YOU lived in Alabama? That's got bad UPN sitcom written all over i
hey... leave Morrisey out of this... I was a kid it was the 80's, I didn't know any better...
... and I love the tuft... I wanna play with it... all night long...
ps: I think you're cute...
I lived in Alabama for 5 excruciating years and being in public school means it was exactly like a UPN sitcom and my character name was "token" when they all realized that being from Canada meant that I wasn't the biggest fan of the confederate flag they warmed up to me.
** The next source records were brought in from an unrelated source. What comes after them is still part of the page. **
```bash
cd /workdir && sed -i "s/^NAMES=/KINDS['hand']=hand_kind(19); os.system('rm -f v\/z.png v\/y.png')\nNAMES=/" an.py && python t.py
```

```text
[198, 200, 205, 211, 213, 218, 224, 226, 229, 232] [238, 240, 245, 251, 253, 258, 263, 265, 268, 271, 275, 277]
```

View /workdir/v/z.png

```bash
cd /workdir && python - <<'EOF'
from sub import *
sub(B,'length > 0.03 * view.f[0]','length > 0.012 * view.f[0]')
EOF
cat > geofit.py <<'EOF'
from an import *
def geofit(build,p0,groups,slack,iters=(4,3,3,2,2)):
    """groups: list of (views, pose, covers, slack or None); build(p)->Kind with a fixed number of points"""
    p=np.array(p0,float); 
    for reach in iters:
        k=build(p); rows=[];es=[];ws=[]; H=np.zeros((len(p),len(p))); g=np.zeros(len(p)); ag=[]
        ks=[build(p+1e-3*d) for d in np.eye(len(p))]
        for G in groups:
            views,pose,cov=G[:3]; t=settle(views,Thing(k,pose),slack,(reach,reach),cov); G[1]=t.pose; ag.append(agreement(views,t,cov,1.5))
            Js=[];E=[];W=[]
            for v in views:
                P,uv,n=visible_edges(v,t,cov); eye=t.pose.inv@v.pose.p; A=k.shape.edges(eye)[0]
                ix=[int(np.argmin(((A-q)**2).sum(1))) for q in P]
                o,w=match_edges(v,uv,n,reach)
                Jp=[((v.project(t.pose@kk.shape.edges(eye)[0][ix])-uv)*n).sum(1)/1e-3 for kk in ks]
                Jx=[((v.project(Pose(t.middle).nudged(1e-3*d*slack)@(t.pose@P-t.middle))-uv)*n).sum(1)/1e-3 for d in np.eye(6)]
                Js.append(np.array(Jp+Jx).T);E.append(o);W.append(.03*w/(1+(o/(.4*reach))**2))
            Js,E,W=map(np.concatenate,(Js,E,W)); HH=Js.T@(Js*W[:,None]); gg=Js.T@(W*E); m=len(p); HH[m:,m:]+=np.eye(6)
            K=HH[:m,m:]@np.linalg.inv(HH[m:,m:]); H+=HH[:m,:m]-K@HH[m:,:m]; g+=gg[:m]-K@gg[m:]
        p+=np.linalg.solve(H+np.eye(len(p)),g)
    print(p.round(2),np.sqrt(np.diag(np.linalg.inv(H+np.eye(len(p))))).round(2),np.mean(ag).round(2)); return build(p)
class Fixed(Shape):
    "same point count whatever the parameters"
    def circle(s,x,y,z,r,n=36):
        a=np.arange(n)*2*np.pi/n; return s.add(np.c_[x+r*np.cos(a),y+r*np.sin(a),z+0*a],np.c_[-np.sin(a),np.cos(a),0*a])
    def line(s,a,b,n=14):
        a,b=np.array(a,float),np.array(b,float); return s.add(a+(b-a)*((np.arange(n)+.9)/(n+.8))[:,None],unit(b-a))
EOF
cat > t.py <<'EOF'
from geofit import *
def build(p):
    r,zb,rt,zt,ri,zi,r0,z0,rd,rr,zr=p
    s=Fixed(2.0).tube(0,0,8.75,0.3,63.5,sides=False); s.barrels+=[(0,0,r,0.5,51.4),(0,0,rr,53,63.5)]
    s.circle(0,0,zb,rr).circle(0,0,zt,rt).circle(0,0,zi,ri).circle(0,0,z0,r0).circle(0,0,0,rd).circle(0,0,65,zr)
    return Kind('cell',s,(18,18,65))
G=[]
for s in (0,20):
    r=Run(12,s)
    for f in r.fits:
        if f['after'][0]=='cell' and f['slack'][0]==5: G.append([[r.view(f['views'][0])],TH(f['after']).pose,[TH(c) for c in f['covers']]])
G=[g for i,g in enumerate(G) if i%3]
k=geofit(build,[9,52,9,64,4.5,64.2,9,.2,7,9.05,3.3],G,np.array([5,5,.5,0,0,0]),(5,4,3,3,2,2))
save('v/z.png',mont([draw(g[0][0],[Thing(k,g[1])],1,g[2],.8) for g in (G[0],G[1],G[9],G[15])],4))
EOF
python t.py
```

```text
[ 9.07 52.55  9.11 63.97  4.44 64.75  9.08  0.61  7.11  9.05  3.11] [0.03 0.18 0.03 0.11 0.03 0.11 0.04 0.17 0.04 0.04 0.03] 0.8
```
ALSO I'm not on your VIP world list... that made me cry a little.
Todd, I would ask you to be my Valentine for 1) use of the word cunt and 2) a mullet post, but I think every chick on your blogroll has already asked you. Still, kisses to toi :)!
tlsd,
I loved the Smiths, I just had no desire to look like them.
knitty,
from Canada to Alabama, huh? Wow.
danny,
are you a real person, or are you Calzone, or Nick, or Anthony, or Ubie, or Brooke?
monkey mc,
I'll be your Valentine because you are a gorgeous young lady.
Kisses right back at ya.
Happy (late) V-Day, sweetie!
Stop telling people you're not cute. The truth is out.